Sendo assim, observa-se que a dinâmica de grupo é uma ferramenta que atualmente é muito utilizada em seleção, treinamentos, e outros eventos empresariais, porém ainda muita praticada com a presença física dos participantes. Nesta, pode-se avaliar conhecimentos, habilidades e atitudes de uma forma lúdica e expressiva. Entretanto, a dinâmica de grupo realizada através de ferramentas da informática permite o questionamento quanto à eficácia e à funcionalidade, já que algumas empresas já prestam serviço utilizando este método, ou seja, esta técnica vem sendo ao mesmo tempo adotada e pouco comentada.

Logo, cabe o questionamento quanto à similaridade e utilidade se comparada à dinâmica, até então, convencional (com presença física). Será que não ver as expressões do participante, poder interferir nas suas atitudes através de um software, e conseguir esconder as emoções faz diferença em uma análise comportamental?

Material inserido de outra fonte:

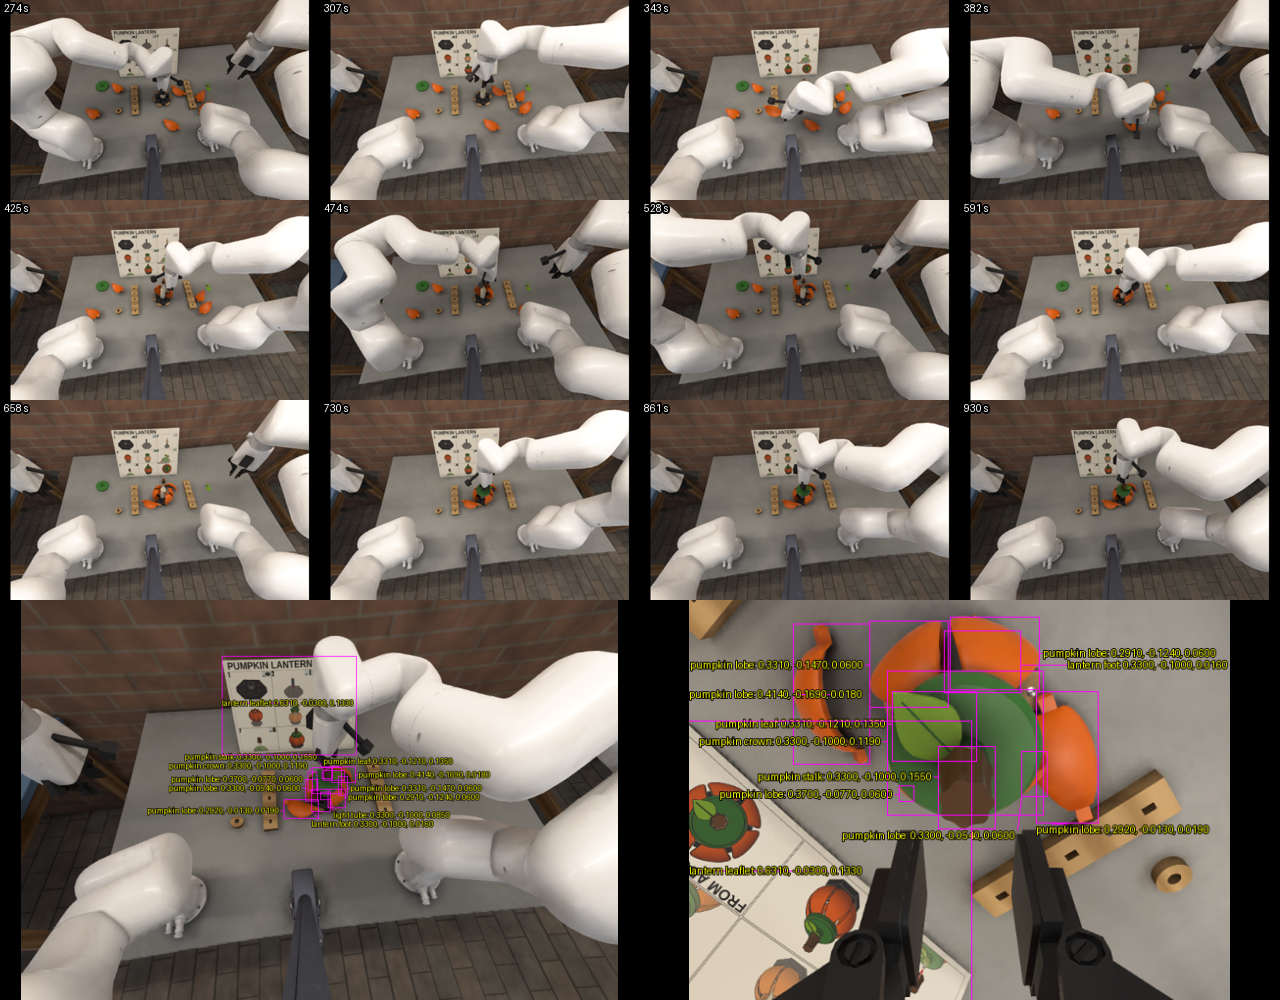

E se esta análise for direcionada para um público especificamente “internauta”, pode trazer maiores resultados?

Kelly Guarnier – Psicóloga, formada pela UFF, com MBA em Gestão Estratégica de Pessoas, pela FGV. Atua há quatro anos em RH. Já trabalhou em empresas do segmento de energia, auditoria e consultoria tributária, comunicação e entretenimento e, atualmente, no segmento petroquímico. Já desenvolveu trabalhos em R&S, T&D, Remuneração, Consultoria Interna, Gestão de Desempenho e Competência e Carreira.